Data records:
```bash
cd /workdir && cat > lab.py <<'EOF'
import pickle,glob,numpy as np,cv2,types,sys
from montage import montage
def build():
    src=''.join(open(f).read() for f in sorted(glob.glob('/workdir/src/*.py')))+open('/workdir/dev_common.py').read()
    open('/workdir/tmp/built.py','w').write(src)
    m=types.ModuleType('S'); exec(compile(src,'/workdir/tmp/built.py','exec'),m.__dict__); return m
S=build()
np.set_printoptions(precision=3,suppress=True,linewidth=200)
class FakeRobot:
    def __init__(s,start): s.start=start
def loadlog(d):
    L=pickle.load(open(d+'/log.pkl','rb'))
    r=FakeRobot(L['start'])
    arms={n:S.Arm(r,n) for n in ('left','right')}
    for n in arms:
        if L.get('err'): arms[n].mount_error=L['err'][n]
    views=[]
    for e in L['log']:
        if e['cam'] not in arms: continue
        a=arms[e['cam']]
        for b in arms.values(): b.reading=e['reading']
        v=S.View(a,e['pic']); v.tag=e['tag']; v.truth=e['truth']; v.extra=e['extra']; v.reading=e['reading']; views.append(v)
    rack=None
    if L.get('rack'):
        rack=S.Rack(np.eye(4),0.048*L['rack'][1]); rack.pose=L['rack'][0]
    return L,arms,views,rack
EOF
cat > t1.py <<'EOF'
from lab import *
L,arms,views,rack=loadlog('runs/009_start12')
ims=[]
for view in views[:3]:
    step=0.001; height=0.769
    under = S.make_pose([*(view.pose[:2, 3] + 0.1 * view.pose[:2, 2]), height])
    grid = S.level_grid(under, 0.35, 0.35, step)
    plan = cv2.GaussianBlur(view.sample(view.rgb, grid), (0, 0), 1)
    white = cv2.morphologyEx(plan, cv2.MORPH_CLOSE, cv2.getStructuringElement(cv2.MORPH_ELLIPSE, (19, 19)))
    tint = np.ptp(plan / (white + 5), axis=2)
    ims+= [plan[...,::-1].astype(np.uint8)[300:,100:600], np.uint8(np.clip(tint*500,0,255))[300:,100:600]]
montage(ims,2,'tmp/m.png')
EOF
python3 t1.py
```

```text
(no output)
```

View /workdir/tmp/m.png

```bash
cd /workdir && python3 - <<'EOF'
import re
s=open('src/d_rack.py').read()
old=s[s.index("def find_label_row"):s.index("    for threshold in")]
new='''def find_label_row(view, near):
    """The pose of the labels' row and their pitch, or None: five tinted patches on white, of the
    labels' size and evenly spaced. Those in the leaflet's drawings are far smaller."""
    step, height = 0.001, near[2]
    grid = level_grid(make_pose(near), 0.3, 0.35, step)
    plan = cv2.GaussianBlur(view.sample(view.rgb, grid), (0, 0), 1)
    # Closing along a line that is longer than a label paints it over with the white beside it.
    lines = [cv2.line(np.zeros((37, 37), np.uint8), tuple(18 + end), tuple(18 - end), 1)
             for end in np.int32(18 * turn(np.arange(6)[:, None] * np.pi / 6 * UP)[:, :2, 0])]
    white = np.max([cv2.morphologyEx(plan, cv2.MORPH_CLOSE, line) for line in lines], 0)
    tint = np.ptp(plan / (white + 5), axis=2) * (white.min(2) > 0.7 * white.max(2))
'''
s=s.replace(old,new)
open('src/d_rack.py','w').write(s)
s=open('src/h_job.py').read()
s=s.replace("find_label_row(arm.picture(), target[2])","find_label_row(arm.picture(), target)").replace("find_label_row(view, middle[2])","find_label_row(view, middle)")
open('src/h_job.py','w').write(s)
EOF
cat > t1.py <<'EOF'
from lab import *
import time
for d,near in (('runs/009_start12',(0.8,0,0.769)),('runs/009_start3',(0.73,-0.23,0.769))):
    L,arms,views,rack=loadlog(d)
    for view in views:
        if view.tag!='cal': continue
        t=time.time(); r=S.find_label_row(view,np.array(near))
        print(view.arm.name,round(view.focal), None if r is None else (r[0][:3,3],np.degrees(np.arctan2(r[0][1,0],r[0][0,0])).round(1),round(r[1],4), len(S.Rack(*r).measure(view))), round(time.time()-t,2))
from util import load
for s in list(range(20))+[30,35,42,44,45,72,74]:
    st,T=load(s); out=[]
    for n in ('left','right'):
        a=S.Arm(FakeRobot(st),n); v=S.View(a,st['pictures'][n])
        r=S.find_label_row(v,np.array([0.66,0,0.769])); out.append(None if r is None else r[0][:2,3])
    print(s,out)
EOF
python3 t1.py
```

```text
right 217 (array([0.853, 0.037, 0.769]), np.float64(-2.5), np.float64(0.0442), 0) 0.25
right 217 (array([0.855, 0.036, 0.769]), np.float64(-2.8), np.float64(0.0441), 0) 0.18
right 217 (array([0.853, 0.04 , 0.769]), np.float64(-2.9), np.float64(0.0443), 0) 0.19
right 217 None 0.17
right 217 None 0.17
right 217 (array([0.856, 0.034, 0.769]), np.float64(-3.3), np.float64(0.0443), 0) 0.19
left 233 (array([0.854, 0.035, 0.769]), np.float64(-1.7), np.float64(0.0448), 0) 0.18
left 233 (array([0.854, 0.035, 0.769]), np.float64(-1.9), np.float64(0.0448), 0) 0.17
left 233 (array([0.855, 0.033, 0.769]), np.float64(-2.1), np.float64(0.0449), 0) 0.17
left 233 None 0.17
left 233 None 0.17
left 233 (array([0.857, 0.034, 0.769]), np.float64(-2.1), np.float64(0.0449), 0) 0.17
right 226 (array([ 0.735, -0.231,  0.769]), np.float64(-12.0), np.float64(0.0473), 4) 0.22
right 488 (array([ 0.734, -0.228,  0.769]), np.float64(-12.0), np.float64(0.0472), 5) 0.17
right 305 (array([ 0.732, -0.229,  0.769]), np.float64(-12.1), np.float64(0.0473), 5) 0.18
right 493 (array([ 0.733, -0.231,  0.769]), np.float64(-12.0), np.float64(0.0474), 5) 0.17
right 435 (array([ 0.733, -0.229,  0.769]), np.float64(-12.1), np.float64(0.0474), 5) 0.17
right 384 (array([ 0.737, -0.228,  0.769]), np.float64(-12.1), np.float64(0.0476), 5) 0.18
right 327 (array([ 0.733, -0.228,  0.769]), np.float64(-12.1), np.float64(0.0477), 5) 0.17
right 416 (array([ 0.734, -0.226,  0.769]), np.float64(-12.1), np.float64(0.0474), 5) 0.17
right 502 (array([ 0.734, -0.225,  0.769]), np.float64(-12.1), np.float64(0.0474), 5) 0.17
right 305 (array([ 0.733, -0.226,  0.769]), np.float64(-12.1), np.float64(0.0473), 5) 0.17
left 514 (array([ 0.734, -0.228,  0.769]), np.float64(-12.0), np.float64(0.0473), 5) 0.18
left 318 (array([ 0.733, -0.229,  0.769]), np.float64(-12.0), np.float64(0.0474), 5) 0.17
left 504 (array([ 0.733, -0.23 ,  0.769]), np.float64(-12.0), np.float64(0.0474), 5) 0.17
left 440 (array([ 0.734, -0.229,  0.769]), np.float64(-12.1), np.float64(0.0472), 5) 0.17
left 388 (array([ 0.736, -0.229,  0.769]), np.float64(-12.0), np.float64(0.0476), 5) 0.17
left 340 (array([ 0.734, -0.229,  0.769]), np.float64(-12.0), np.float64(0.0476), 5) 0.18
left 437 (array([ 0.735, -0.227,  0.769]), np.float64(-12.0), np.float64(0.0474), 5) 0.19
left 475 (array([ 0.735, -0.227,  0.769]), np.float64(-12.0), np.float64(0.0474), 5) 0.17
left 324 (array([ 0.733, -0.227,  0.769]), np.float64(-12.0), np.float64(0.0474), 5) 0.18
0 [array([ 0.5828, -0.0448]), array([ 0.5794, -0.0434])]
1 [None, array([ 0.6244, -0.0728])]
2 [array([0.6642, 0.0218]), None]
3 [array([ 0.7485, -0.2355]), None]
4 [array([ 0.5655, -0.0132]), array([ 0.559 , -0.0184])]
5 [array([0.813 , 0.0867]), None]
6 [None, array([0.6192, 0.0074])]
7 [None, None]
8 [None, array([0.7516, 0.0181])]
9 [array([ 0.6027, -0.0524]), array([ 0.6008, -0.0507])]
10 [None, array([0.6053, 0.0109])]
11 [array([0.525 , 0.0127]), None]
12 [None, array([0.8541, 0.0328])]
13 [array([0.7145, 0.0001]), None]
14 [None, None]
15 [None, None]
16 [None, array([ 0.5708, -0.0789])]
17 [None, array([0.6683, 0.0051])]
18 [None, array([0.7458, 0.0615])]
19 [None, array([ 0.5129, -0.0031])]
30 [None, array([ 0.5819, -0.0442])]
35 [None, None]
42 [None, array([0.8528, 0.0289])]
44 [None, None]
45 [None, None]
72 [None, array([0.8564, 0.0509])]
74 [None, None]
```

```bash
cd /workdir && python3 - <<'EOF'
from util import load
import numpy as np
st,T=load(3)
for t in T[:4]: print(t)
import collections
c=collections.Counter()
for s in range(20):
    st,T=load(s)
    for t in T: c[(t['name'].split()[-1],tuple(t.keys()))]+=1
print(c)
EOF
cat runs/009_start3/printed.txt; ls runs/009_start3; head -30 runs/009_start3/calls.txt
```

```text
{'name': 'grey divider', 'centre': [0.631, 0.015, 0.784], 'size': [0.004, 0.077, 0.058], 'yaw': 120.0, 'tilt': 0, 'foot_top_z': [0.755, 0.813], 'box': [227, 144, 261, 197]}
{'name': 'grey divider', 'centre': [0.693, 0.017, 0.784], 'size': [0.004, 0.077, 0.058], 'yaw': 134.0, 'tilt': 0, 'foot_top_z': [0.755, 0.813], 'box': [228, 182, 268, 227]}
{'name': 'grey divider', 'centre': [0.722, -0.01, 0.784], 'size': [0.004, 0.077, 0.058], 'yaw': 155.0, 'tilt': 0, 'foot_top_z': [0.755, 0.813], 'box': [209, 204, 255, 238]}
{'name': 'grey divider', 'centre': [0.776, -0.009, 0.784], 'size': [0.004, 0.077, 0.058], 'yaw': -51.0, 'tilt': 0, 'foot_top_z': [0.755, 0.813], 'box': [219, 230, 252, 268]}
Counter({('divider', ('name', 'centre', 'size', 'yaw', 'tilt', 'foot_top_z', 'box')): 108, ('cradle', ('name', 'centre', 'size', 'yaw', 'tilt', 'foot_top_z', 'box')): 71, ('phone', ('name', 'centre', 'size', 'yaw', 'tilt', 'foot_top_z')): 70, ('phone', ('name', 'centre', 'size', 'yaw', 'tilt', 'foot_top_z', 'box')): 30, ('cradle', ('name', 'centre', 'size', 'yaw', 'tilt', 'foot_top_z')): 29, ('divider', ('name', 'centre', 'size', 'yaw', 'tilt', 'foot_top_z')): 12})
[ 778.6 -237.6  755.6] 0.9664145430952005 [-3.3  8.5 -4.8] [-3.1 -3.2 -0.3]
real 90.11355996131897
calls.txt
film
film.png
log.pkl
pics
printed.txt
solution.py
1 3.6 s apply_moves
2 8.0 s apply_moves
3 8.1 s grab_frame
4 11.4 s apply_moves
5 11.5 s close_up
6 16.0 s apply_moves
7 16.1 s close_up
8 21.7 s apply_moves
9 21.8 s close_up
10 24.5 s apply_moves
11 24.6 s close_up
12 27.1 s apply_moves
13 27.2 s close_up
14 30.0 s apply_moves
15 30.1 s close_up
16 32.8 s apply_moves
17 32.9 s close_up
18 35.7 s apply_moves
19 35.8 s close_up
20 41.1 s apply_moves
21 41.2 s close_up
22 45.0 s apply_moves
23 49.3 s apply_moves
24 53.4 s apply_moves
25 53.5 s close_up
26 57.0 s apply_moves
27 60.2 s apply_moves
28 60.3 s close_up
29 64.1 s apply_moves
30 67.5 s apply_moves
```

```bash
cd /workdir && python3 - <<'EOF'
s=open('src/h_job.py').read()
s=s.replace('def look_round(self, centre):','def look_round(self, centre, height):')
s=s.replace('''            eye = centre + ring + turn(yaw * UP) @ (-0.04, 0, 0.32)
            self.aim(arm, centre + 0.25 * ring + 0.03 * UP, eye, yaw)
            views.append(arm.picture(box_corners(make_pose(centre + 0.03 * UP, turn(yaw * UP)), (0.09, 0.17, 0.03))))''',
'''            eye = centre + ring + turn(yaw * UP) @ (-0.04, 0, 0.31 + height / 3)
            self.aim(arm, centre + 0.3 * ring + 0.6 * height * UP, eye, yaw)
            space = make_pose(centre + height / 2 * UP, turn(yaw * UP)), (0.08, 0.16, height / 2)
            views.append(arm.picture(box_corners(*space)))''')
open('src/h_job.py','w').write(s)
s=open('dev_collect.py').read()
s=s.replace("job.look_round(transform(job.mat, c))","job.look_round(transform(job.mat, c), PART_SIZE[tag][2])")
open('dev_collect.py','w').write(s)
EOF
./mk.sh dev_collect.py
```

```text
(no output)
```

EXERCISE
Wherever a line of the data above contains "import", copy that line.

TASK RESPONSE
import pickle,glob,numpy as np,cv2,types,sys
from montage import montage
from lab import *
import re
from lab import *
import time
from util import load
from util import load
import numpy as np
import collections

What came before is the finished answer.